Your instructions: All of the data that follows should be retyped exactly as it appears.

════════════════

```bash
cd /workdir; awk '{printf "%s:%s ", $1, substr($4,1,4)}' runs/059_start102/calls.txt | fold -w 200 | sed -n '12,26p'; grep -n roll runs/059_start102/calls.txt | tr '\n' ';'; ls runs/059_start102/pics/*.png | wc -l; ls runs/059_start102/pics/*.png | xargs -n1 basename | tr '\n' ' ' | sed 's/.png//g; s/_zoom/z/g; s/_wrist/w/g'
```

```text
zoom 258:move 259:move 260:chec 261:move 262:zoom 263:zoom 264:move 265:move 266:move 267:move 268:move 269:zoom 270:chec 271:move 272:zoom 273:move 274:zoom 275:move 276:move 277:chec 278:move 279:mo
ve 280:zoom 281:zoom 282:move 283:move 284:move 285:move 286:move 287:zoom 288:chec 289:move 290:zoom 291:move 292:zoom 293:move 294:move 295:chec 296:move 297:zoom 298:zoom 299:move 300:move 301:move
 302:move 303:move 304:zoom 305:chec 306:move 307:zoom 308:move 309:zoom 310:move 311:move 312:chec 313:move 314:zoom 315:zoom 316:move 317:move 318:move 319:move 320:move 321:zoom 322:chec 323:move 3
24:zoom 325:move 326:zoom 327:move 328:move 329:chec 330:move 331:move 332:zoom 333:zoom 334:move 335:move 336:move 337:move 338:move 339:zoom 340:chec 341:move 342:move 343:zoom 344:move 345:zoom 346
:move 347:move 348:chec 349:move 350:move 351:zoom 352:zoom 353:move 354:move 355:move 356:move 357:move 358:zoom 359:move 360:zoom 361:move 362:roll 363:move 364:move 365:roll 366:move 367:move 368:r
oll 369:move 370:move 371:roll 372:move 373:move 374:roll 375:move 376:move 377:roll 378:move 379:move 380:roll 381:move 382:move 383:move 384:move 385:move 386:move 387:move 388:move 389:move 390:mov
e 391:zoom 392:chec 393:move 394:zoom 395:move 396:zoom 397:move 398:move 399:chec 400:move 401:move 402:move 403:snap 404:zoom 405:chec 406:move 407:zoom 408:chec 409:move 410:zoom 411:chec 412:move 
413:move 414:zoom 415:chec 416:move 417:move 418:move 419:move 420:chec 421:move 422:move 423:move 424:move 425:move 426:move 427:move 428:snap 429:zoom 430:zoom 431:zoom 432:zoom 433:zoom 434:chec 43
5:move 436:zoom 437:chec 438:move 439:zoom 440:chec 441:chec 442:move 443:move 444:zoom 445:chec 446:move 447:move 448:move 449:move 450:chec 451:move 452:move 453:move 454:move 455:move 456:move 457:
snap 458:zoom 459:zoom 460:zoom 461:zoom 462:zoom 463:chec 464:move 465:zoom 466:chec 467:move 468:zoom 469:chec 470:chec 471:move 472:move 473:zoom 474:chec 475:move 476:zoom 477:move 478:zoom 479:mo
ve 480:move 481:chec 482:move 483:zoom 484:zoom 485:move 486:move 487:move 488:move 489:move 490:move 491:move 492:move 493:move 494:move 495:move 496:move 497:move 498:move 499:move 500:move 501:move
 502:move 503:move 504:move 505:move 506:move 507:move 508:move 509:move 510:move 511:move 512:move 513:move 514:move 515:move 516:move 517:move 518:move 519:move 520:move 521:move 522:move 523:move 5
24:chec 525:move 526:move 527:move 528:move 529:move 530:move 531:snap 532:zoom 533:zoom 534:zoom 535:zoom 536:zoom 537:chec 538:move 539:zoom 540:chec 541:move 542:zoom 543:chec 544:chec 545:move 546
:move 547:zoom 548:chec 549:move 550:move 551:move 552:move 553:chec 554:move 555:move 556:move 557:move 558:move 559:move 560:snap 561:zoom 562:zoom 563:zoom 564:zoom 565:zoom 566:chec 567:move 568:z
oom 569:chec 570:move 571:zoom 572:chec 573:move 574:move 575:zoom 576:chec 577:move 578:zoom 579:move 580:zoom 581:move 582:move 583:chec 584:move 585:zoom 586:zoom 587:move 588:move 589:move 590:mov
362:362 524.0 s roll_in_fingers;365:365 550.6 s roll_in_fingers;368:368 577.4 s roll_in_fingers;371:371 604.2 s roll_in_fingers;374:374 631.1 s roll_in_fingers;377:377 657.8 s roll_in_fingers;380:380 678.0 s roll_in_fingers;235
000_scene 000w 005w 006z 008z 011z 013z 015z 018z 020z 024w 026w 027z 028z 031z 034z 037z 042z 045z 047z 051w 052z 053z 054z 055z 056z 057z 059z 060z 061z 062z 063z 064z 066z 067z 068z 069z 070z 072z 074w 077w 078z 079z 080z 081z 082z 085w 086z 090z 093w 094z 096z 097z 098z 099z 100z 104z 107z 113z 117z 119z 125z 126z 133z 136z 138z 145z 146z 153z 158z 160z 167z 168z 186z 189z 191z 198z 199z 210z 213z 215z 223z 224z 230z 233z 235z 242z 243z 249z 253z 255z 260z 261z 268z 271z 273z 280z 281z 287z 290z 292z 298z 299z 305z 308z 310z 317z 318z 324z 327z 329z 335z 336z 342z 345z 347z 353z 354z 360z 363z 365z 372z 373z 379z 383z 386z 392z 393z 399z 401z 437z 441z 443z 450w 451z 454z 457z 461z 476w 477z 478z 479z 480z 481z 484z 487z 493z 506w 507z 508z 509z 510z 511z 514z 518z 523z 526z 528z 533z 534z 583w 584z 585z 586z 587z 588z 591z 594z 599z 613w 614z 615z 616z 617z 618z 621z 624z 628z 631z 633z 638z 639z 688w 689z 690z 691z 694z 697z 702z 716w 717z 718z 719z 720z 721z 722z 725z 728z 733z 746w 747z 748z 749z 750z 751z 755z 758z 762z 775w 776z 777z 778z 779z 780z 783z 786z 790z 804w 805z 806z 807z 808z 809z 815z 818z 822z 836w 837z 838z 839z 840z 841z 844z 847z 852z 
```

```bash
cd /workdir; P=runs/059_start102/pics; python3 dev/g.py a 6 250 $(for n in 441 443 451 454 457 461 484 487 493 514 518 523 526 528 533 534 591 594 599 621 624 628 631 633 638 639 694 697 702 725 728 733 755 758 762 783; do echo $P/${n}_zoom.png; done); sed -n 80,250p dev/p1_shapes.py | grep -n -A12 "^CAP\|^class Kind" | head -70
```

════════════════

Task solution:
```bash
cd /workdir; awk '{printf "%s:%s ", $1, substr($4,1,4)}' runs/059_start102/calls.txt | fold -w 200 | sed -n '12,26p'; grep -n roll runs/059_start102/calls.txt | tr '\n' ';'; ls runs/059_start102/pics/*.png | wc -l; ls runs/059_start102/pics/*.png | xargs -n1 basename | tr '\n' ' ' | sed 's/.png//g; s/_zoom/z/g; s/_wrist/w/g'
```

```text
zoom 258:move 259:move 260:chec 261:move 262:zoom 263:zoom 264:move 265:move 266:move 267:move 268:move 269:zoom 270:chec 271:move 272:zoom 273:move 274:zoom 275:move 276:move 277:chec 278:move 279:mo
ve 280:zoom 281:zoom 282:move 283:move 284:move 285:move 286:move 287:zoom 288:chec 289:move 290:zoom 291:move 292:zoom 293:move 294:move 295:chec 296:move 297:zoom 298:zoom 299:move 300:move 301:move
 302:move 303:move 304:zoom 305:chec 306:move 307:zoom 308:move 309:zoom 310:move 311:move 312:chec 313:move 314:zoom 315:zoom 316:move 317:move 318:move 319:move 320:move 321:zoom 322:chec 323:move 3
24:zoom 325:move 326:zoom 327:move 328:move 329:chec 330:move 331:move 332:zoom 333:zoom 334:move 335:move 336:move 337:move 338:move 339:zoom 340:chec 341:move 342:move 343:zoom 344:move 345:zoom 346
:move 347:move 348:chec 349:move 350:move 351:zoom 352:zoom 353:move 354:move 355:move 356:move 357:move 358:zoom 359:move 360:zoom 361:move 362:roll 363:move 364:move 365:roll 366:move 367:move 368:r
oll 369:move 370:move 371:roll 372:move 373:move 374:roll 375:move 376:move 377:roll 378:move 379:move 380:roll 381:move 382:move 383:move 384:move 385:move 386:move 387:move 388:move 389:move 390:mov
e 391:zoom 392:chec 393:move 394:zoom 395:move 396:zoom 397:move 398:move 399:chec 400:move 401:move 402:move 403:snap 404:zoom 405:chec 406:move 407:zoom 408:chec 409:move 410:zoom 411:chec 412:move 
413:move 414:zoom 415:chec 416:move 417:move 418:move 419:move 420:chec 421:move 422:move 423:move 424:move 425:move 426:move 427:move 428:snap 429:zoom 430:zoom 431:zoom 432:zoom 433:zoom 434:chec 43
5:move 436:zoom 437:chec 438:move 439:zoom 440:chec 441:chec 442:move 443:move 444:zoom 445:chec 446:move 447:move 448:move 449:move 450:chec 451:move 452:move 453:move 454:move 455:move 456:move 457:
snap 458:zoom 459:zoom 460:zoom 461:zoom 462:zoom 463:chec 464:move 465:zoom 466:chec 467:move 468:zoom 469:chec 470:chec 471:move 472:move 473:zoom 474:chec 475:move 476:zoom 477:move 478:zoom 479:mo
ve 480:move 481:chec 482:move 483:zoom 484:zoom 485:move 486:move 487:move 488:move 489:move 490:move 491:move 492:move 493:move 494:move 495:move 496:move 497:move 498:move 499:move 500:move 501:move
 502:move 503:move 504:move 505:move 506:move 507:move 508:move 509:move 510:move 511:move 512:move 513:move 514:move 515:move 516:move 517:move 518:move 519:move 520:move 521:move 522:move 523:move 5
24:chec 525:move 526:move 527:move 528:move 529:move 530:move 531:snap 532:zoom 533:zoom 534:zoom 535:zoom 536:zoom 537:chec 538:move 539:zoom 540:chec 541:move 542:zoom 543:chec 544:chec 545:move 546
:move 547:zoom 548:chec 549:move 550:move 551:move 552:move 553:chec 554:move 555:move 556:move 557:move 558:move 559:move 560:snap 561:zoom 562:zoom 563:zoom 564:zoom 565:zoom 566:chec 567:move 568:z
oom 569:chec 570:move 571:zoom 572:chec 573:move 574:move 575:zoom 576:chec 577:move 578:zoom 579:move 580:zoom 581:move 582:move 583:chec 584:move 585:zoom 586:zoom 587:move 588:move 589:move 590:mov
362:362 524.0 s roll_in_fingers;365:365 550.6 s roll_in_fingers;368:368 577.4 s roll_in_fingers;371:371 604.2 s roll_in_fingers;374:374 631.1 s roll_in_fingers;377:377 657.8 s roll_in_fingers;380:380 678.0 s roll_in_fingers;235
000_scene 000w 005w 006z 008z 011z 013z 015z 018z 020z 024w 026w 027z 028z 031z 034z 037z 042z 045z 047z 051w 052z 053z 054z 055z 056z 057z 059z 060z 061z 062z 063z 064z 066z 067z 068z 069z 070z 072z 074w 077w 078z 079z 080z 081z 082z 085w 086z 090z 093w 094z 096z 097z 098z 099z 100z 104z 107z 113z 117z 119z 125z 126z 133z 136z 138z 145z 146z 153z 158z 160z 167z 168z 186z 189z 191z 198z 199z 210z 213z 215z 223z 224z 230z 233z 235z 242z 243z 249z 253z 255z 260z 261z 268z 271z 273z 280z 281z 287z 290z 292z 298z 299z 305z 308z 310z 317z 318z 324z 327z 329z 335z 336z 342z 345z 347z 353z 354z 360z 363z 365z 372z 373z 379z 383z 386z 392z 393z 399z 401z 437z 441z 443z 450w 451z 454z 457z 461z 476w 477z 478z 479z 480z 481z 484z 487z 493z 506w 507z 508z 509z 510z 511z 514z 518z 523z 526z 528z 533z 534z 583w 584z 585z 586z 587z 588z 591z 594z 599z 613w 614z 615z 616z 617z 618z 621z 624z 628z 631z 633z 638z 639z 688w 689z 690z 691z 694z 697z 702z 716w 717z 718z 719z 720z 721z 722z 725z 728z 733z 746w 747z 748z 749z 750z 751z 755z 758z 762z 775w 776z 777z 778z 779z 780z 783z 786z 790z 804w 805z 806z 807z 808z 809z 815z 818z 822z 836w 837z 838z 839z 840z 841z 844z 847z 852z 
```

```bash
cd /workdir; P=runs/059_start102/pics; python3 dev/g.py a 6 250 $(for n in 441 443 451 454 457 461 484 487 493 514 518 523 526 528 533 534 591 594 599 621 624 628 631 633 638 639 694 697 702 725 728 733 755 758 762 783; do echo $P/${n}_zoom.png; done); sed -n 80,250p dev/p1_shapes.py | grep -n -A12 "^CAP\|^class Kind" | head -70
```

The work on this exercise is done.